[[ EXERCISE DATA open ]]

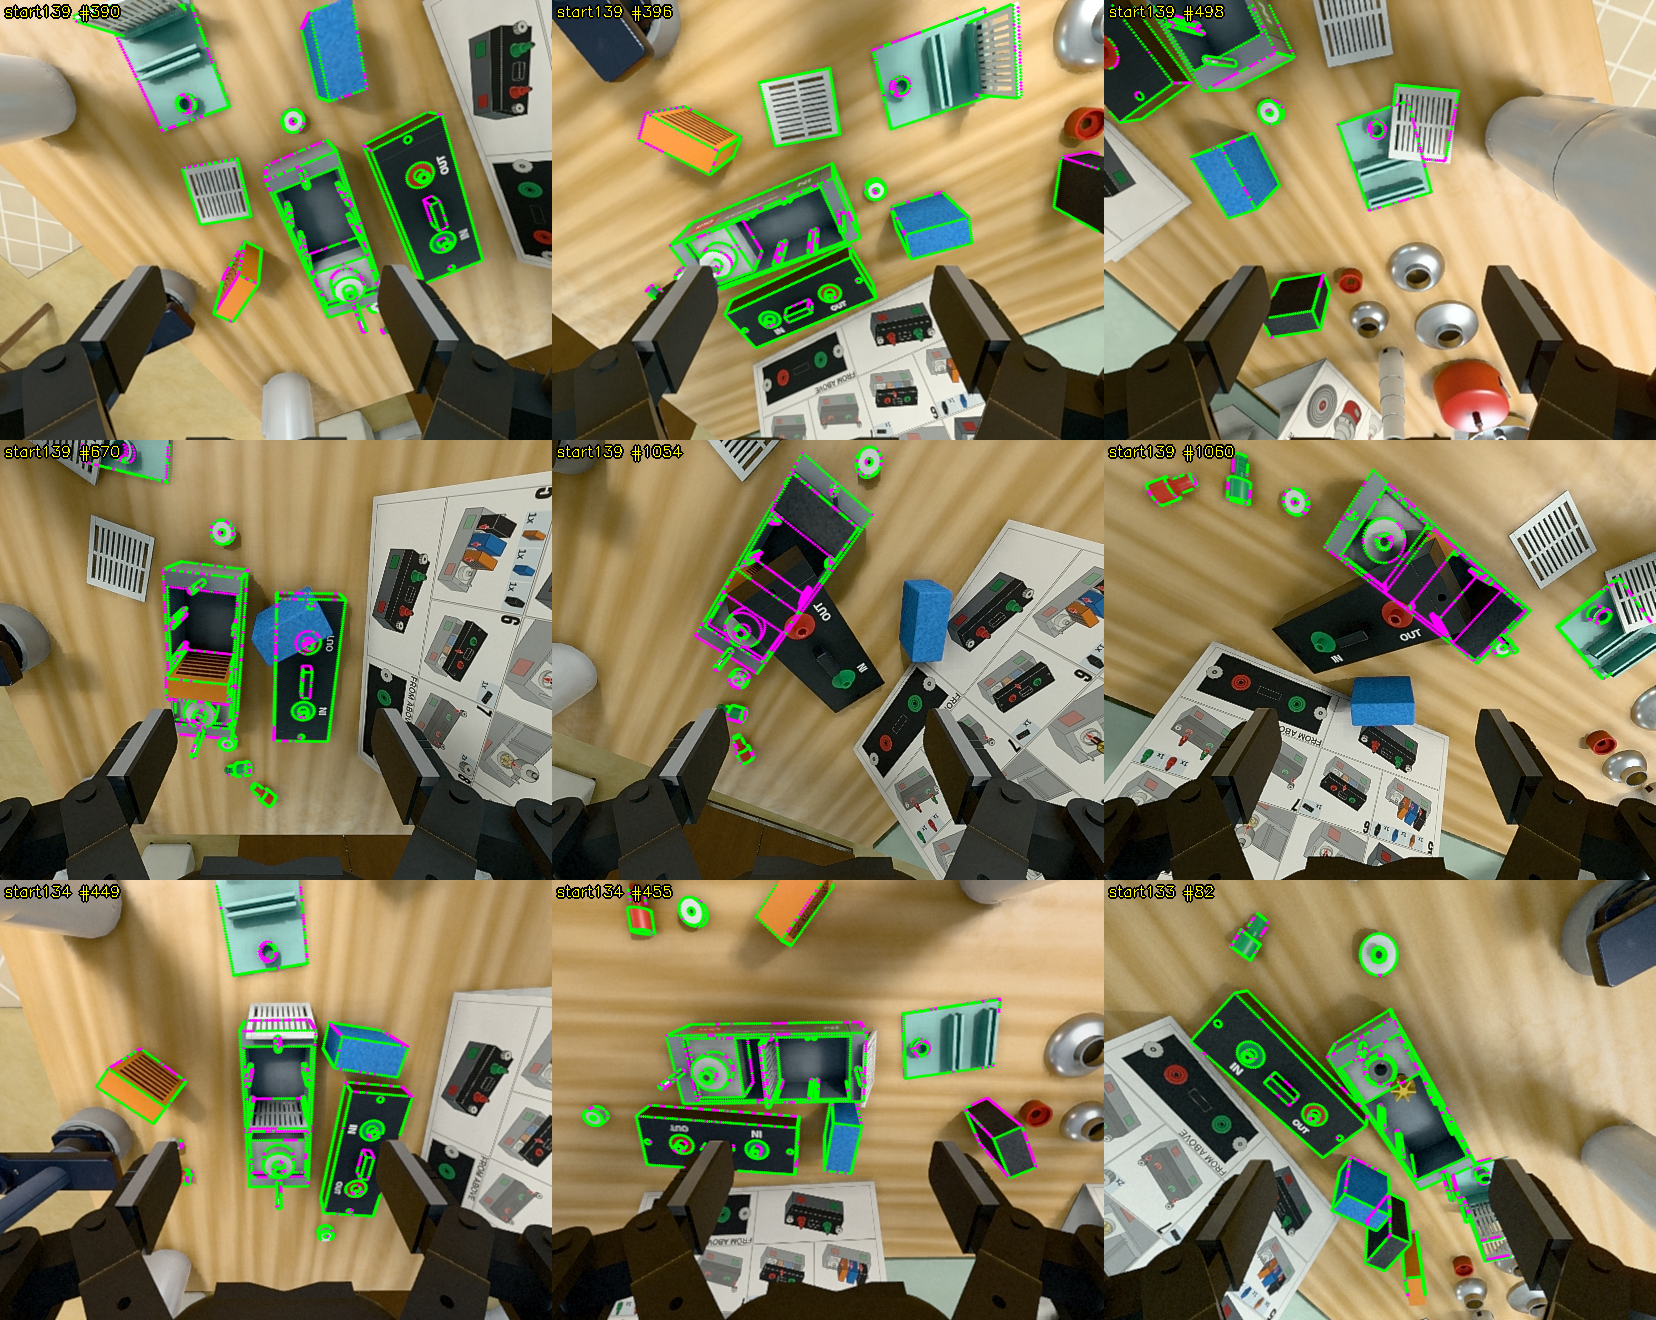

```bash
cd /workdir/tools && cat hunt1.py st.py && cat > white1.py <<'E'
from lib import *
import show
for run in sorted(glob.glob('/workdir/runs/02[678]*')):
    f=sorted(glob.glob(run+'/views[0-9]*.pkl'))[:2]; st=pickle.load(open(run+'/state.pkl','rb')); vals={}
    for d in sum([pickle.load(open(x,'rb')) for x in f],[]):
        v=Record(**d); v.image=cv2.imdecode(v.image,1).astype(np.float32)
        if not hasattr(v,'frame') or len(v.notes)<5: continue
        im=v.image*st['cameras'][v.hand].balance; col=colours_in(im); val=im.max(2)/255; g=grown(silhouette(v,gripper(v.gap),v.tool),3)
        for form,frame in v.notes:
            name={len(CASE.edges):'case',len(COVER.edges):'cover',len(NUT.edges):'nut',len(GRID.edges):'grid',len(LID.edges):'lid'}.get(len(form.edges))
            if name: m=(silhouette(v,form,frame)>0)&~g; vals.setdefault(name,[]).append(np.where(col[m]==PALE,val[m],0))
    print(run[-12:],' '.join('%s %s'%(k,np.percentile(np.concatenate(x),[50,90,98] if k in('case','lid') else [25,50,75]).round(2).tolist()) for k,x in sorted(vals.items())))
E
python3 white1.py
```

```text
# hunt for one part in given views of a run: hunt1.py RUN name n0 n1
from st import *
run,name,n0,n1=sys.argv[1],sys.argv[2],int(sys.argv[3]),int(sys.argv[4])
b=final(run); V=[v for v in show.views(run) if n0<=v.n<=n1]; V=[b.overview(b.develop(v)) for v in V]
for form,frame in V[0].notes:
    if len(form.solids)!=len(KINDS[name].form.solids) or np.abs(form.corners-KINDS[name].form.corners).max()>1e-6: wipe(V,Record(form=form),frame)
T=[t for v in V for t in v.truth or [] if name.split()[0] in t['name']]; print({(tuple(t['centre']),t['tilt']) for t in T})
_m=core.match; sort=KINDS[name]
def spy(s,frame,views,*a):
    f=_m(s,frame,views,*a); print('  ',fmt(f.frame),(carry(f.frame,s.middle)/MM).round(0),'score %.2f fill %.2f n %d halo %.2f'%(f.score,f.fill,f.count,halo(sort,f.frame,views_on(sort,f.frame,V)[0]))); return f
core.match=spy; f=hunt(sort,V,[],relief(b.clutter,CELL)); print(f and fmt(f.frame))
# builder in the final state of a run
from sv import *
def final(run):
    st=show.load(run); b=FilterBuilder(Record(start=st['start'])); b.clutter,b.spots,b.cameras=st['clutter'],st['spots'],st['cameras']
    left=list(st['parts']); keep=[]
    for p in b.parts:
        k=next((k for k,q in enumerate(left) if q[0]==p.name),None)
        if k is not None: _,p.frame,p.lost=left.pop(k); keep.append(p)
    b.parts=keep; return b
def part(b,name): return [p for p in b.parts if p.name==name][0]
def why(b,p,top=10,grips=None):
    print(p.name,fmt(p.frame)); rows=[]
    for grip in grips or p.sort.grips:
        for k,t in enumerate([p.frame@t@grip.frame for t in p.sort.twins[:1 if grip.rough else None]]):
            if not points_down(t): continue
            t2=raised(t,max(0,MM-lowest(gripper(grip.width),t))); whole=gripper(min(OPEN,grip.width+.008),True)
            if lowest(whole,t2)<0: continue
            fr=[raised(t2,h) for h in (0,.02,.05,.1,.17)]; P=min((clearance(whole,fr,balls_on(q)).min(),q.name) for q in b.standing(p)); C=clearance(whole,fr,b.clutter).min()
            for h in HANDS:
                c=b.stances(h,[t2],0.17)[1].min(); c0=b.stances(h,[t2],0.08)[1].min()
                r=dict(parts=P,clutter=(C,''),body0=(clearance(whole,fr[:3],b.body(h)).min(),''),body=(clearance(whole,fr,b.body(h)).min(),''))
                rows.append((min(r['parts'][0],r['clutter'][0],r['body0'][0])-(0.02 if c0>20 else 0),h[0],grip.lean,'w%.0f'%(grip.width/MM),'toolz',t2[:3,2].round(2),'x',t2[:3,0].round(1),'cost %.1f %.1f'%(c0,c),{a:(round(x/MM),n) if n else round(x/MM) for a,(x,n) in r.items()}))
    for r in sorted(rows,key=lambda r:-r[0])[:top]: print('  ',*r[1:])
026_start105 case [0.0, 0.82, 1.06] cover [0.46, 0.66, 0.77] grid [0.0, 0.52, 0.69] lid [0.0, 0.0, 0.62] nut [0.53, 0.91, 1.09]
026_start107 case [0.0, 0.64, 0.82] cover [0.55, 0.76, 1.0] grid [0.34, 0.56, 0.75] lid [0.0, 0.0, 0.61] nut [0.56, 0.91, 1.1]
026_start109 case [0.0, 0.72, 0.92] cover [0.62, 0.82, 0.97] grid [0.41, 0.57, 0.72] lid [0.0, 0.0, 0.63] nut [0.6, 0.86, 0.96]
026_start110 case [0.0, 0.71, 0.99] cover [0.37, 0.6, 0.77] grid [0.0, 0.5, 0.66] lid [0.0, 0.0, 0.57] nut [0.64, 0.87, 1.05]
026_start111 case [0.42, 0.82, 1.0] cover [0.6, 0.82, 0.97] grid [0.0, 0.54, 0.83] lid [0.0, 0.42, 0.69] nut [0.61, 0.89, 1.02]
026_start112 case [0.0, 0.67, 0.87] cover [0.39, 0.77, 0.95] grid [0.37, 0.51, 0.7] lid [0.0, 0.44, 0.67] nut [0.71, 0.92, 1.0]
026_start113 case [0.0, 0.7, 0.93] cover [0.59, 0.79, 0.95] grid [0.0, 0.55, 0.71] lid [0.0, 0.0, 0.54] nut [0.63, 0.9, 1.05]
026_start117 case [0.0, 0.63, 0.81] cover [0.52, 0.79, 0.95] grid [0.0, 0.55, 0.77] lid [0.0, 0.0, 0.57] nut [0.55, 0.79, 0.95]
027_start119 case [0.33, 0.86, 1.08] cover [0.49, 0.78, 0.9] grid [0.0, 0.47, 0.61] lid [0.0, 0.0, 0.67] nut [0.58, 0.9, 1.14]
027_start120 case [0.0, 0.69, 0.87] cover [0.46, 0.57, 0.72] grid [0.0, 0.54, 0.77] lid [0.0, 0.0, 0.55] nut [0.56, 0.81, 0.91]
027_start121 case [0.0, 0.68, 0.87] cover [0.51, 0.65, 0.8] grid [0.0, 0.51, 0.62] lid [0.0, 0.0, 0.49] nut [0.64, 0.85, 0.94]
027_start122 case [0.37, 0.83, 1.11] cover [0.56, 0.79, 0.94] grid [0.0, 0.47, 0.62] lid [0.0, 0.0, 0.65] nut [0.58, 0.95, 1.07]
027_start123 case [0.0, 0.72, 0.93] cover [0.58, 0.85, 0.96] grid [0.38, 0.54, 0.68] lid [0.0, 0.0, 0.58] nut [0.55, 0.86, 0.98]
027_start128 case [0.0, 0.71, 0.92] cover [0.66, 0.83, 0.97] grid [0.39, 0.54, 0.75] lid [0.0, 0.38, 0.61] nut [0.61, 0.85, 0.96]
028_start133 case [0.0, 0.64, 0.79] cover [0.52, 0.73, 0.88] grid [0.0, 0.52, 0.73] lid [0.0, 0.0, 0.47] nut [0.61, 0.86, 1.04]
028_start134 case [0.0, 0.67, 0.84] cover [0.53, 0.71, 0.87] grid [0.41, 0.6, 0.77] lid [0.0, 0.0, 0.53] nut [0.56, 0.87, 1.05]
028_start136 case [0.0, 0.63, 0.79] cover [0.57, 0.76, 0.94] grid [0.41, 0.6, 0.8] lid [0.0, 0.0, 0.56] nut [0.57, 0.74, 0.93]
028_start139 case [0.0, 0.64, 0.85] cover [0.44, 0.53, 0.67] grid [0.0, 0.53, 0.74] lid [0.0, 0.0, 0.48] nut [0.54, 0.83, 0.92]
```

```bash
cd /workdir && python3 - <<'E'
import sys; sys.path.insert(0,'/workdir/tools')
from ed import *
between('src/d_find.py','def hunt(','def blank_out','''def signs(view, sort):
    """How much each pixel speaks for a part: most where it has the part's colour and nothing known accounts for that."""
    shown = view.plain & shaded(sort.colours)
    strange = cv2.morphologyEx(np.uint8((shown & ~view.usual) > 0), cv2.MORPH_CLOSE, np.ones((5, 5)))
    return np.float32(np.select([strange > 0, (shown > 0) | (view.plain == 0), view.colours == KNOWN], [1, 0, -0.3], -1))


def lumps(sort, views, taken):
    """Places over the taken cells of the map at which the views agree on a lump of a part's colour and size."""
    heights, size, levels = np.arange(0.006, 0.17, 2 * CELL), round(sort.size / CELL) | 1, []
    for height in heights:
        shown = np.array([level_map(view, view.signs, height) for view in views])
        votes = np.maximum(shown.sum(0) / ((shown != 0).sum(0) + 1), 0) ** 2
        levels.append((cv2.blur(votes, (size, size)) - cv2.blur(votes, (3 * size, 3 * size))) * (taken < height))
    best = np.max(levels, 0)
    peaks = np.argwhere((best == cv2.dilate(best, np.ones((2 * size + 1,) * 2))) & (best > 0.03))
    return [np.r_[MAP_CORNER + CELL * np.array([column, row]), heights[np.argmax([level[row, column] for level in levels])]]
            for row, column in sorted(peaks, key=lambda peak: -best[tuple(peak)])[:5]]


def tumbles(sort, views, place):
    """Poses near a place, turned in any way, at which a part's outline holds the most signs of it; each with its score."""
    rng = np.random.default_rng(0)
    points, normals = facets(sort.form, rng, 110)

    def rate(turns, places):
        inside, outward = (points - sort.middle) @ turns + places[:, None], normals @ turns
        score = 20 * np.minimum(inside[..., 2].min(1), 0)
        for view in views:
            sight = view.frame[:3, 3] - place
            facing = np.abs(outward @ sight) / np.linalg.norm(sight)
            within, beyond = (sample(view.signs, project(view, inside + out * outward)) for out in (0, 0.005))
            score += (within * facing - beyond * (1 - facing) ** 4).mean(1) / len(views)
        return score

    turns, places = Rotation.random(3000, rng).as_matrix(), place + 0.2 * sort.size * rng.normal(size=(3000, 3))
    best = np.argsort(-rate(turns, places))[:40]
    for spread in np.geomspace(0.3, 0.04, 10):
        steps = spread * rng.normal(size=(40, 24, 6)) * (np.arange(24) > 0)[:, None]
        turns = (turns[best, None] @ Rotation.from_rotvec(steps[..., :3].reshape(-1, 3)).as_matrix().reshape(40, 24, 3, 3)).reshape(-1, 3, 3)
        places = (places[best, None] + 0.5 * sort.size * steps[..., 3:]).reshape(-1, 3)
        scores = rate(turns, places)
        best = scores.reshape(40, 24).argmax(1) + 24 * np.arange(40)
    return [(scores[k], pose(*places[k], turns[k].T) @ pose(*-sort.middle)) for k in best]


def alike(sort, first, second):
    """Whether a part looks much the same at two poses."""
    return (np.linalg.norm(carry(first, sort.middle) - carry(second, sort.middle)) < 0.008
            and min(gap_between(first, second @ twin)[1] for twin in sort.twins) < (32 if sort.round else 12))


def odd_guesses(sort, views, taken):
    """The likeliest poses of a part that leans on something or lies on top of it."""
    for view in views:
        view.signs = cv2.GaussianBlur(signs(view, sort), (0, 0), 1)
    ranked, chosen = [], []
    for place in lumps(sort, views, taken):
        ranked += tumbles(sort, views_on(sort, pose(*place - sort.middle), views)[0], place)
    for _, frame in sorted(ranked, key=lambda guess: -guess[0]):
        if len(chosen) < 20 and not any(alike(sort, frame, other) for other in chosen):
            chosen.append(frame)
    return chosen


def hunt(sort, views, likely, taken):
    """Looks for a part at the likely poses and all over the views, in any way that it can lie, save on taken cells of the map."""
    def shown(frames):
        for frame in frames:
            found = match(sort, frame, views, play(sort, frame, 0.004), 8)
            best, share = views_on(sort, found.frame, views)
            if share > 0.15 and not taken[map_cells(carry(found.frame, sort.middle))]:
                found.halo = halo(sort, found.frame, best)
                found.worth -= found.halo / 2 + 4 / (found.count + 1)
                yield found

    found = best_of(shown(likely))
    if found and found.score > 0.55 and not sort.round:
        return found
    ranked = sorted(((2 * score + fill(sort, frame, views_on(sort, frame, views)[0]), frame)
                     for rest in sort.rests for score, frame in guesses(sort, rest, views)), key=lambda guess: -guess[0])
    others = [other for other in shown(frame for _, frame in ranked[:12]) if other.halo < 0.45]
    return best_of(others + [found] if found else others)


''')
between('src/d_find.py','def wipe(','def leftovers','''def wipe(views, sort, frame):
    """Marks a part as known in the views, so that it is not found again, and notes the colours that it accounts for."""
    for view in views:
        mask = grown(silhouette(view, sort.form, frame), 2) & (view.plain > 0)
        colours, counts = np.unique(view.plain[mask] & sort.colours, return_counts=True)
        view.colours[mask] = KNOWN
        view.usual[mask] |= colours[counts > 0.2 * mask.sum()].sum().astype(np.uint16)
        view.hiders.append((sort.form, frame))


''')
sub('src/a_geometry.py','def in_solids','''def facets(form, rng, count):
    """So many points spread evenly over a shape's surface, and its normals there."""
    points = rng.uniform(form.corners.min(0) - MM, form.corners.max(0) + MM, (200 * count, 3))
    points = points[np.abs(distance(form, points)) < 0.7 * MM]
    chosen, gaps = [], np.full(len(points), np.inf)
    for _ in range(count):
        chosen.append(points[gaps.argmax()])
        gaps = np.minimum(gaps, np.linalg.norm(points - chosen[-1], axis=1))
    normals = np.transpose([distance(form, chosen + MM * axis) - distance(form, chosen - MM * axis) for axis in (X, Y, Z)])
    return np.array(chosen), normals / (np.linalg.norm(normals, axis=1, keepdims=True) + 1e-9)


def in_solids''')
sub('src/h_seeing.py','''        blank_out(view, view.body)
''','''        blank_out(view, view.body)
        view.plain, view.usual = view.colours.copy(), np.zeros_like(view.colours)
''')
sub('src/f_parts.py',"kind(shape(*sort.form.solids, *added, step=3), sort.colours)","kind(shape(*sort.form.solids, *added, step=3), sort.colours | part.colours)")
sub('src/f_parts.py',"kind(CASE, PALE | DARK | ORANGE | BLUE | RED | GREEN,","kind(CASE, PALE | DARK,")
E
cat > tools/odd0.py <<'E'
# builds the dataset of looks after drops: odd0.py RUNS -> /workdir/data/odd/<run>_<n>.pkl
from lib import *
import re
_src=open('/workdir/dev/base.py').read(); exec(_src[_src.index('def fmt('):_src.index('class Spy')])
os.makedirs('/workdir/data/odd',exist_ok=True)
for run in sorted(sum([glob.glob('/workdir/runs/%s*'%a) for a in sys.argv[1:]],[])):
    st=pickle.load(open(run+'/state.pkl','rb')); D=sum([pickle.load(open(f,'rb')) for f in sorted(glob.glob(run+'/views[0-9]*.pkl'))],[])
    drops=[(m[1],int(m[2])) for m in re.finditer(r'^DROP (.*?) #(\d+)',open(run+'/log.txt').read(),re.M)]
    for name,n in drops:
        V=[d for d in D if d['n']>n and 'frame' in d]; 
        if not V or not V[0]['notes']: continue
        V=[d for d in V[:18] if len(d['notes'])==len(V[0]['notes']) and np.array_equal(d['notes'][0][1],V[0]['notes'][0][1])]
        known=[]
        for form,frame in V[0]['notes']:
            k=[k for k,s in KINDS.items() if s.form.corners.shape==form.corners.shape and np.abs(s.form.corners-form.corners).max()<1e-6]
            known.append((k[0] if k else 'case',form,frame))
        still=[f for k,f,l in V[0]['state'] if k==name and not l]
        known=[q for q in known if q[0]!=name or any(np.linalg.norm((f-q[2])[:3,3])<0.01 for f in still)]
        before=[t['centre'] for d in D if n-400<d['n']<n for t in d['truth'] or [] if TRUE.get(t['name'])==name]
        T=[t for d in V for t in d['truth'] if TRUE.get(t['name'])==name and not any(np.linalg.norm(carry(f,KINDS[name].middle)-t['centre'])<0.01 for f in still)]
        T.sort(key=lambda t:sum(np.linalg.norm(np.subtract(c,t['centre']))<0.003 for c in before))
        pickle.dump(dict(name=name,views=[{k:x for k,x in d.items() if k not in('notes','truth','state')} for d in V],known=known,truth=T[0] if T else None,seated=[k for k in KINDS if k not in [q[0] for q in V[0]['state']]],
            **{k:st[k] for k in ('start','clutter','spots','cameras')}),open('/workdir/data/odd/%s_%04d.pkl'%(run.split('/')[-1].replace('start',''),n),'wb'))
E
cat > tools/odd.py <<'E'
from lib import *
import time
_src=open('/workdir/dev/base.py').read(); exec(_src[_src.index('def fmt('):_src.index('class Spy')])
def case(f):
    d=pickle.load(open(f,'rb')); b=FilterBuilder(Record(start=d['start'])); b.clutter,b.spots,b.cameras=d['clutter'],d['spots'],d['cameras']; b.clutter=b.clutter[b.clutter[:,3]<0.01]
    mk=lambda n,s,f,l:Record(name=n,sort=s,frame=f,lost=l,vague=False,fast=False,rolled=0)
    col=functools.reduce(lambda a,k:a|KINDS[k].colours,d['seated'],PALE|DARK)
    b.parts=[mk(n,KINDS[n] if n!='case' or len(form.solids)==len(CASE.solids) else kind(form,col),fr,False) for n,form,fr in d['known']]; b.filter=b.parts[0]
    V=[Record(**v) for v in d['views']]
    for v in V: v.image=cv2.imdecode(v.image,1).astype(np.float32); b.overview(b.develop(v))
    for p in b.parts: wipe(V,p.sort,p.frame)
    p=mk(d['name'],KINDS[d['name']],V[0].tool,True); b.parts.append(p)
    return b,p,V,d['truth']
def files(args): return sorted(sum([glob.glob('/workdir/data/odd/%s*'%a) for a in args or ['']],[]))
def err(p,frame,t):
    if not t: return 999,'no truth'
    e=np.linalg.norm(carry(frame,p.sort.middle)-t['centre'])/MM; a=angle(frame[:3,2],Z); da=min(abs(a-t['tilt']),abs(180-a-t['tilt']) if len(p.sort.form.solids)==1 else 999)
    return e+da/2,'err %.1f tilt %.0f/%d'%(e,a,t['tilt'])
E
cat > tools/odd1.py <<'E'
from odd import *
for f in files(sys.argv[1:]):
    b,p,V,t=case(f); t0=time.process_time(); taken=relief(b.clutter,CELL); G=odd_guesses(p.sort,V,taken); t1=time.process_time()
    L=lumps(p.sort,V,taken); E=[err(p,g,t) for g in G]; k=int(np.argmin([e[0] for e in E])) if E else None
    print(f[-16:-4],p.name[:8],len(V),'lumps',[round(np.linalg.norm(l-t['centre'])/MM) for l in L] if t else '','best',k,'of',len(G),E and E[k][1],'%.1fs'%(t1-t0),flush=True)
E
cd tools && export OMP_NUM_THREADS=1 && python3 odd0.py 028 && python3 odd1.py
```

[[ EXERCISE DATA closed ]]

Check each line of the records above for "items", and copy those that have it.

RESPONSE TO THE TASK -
    print(run[-12:],' '.join('%s %s'%(k,np.percentile(np.concatenate(x),[50,90,98] if k in('case','lid') else [25,50,75]).round(2).tolist()) for k,x in sorted(vals.items())))
                rows.append((min(r['parts'][0],r['clutter'][0],r['body0'][0])-(0.02 if c0>20 else 0),h[0],grip.lean,'w%.0f'%(grip.width/MM),'toolz',t2[:3,2].round(2),'x',t2[:3,0].round(1),'cost %.1f %.1f'%(c0,c),{a:(round(x/MM),n) if n else round(x/MM) for a,(x,n) in r.items()}))
            k=[k for k,s in KINDS.items() if s.form.corners.shape==form.corners.shape and np.abs(s.form.corners-form.corners).max()<1e-6]
        pickle.dump(dict(name=name,views=[{k:x for k,x in d.items() if k not in('notes','truth','state')} for d in V],known=known,truth=T[0] if T else None,seated=[k for k in KINDS if k not in [q[0] for q in V[0]['state']]],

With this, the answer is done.